The FOL $\exists x(Doctor(x) \Rightarrow Smart(x))$ translates to the english sentence "Some doctors are smart"

But I think the correct way to interpret the FOL is "There exists a person $x$ such that if $x$ is a doctor then this person is smart". The reason this is a better way (IMO) to express the FOL statement is because of the implication "If $x$ is a doctor then ...", which means we can have a world where there are no doctors at all, and this statement would still be true vacuously. However, if we consider the sentence "Some Doctors are smart", which tells or gives us the impression that there must be at least one person who is a Doctor. But this would be false in a world without doctors.

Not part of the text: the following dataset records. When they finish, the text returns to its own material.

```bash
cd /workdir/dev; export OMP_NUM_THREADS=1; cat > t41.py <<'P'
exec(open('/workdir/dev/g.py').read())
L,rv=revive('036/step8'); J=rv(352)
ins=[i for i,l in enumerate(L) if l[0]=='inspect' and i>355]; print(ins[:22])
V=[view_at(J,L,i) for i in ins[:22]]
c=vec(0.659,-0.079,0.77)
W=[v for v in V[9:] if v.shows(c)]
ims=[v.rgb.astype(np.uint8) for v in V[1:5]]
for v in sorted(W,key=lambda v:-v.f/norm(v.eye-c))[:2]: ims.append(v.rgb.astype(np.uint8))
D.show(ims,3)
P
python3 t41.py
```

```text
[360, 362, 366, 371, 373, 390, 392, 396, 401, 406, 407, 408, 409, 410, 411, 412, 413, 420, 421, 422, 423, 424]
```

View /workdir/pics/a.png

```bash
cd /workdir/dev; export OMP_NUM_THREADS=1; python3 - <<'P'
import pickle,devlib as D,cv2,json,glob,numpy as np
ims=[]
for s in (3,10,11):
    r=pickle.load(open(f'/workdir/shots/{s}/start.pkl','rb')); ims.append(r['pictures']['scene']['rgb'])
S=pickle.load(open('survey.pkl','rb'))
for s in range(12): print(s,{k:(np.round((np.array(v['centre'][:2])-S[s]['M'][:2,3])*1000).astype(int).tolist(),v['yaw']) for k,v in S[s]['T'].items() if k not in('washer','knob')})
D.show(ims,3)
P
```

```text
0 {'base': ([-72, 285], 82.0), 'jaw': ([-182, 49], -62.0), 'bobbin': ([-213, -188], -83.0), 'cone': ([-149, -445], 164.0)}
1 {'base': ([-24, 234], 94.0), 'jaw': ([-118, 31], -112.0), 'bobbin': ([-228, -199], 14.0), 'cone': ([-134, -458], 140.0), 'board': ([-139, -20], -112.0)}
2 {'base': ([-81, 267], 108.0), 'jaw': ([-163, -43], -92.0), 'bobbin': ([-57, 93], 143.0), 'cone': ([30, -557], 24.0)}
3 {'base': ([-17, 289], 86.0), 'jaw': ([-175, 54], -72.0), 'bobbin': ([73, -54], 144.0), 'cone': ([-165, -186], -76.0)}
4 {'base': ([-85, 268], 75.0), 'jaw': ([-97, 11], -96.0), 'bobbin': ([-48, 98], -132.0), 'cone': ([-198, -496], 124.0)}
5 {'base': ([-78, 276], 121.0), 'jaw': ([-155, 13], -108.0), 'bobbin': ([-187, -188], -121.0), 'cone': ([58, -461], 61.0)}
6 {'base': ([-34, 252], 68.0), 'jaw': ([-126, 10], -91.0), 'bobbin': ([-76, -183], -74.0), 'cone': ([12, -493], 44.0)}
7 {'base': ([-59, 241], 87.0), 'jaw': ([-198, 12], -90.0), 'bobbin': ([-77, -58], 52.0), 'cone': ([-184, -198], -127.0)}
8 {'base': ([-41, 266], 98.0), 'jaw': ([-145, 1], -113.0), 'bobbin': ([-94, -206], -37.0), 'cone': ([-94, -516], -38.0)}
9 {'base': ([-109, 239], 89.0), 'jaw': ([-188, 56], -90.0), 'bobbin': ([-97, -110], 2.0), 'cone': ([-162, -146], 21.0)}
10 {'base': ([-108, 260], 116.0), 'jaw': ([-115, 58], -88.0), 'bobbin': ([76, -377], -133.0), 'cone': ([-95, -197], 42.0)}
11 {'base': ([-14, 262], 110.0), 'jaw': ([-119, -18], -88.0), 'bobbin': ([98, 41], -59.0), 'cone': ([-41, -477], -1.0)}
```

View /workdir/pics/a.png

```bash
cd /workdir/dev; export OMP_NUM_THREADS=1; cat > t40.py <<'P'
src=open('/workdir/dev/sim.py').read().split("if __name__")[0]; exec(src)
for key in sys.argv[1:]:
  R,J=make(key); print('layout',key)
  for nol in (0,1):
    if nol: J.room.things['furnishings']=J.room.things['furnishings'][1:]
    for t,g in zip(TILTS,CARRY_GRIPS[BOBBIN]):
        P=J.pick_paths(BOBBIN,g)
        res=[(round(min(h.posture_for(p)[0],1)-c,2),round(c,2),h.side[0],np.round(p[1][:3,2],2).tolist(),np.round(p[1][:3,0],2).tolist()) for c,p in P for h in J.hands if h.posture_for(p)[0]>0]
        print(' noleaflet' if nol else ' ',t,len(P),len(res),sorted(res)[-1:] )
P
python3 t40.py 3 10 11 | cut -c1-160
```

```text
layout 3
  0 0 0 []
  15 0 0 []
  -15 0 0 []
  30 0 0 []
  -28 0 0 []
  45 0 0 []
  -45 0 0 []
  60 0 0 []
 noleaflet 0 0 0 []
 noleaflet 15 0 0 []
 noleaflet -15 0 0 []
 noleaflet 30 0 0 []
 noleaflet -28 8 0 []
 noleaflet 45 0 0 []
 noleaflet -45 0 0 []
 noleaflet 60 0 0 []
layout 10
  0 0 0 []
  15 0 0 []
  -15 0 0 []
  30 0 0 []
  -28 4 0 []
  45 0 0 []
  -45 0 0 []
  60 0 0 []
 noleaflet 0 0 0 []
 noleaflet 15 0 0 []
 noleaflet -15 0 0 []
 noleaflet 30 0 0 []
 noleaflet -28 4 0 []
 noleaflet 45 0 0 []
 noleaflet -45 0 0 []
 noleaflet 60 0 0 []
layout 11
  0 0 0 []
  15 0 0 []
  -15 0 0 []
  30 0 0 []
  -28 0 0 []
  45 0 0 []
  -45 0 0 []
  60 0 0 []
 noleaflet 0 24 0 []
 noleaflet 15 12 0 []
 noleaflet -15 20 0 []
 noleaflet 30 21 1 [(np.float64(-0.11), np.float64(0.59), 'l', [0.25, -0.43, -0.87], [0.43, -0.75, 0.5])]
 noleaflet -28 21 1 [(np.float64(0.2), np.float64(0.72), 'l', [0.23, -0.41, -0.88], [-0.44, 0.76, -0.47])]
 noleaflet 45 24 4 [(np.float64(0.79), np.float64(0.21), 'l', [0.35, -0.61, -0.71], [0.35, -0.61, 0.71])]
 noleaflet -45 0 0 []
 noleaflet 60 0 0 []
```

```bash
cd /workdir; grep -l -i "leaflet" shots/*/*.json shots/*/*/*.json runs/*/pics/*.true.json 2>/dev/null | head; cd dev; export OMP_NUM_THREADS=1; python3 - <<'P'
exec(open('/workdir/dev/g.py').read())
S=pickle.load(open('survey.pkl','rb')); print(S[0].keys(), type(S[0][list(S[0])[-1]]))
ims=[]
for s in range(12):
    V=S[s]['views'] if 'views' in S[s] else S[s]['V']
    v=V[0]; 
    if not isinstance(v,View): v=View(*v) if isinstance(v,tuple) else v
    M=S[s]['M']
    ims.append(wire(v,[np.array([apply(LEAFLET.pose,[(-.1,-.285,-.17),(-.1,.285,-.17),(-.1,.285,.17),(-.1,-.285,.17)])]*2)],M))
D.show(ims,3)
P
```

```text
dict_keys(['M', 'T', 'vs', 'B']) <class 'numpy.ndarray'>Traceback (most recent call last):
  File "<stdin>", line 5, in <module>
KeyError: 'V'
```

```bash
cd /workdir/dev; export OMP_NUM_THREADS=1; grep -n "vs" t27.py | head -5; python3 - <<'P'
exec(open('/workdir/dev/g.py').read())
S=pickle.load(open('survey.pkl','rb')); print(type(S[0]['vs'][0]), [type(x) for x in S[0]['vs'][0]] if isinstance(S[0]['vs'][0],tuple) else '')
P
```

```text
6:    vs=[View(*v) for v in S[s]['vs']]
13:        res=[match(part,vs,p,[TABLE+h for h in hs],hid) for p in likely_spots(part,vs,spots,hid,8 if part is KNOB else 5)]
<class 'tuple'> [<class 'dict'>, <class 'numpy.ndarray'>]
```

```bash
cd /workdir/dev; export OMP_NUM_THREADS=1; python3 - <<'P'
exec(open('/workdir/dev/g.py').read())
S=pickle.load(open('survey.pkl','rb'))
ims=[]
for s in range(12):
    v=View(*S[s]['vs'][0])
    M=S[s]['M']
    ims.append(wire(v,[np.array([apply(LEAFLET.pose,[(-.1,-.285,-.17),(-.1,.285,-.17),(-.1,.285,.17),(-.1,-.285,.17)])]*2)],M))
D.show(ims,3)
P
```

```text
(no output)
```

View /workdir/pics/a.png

Thus the two interpretations are completely different.

The textbook (from chapters before the above claim) mentioned that:

we express "Some doctors are smart" with $\exists x(Doctor(x) \wedge Smart(x))$ instead of $\exists x(Doctor(x) \Rightarrow Smart(x))$, and this further asserts my reasoning above.

But in the later sections of the textbook where we encountered the statement $\exists x(Cube(x) \Rightarrow Small(x))$ the textbook again used the sentence "Some cubes are small", this is purely miss leading and a contradiction to what the textbook mentioned.

I will appreciate it very much if anyone can verify that the two statements:

"There exists a person $x$ such that if $x$ is a doctor then this person is smart" and

"Some doctors are smart" are completely two different meanings, and that the first sentence is the correct English translation to the FOL $\exists x(Doctor(x) \Rightarrow Smart(x))$.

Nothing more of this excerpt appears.